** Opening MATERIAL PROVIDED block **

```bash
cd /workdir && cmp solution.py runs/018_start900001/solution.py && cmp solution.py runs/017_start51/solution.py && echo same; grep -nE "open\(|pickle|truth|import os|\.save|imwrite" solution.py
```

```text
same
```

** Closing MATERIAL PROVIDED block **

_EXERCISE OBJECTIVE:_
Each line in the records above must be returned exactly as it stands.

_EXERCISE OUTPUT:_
```bash
cd /workdir && cmp solution.py runs/018_start900001/solution.py && cmp solution.py runs/017_start51/solution.py && echo same; grep -nE "open\(|pickle|truth|import os|\.save|imwrite" solution.py
```

```text
same
```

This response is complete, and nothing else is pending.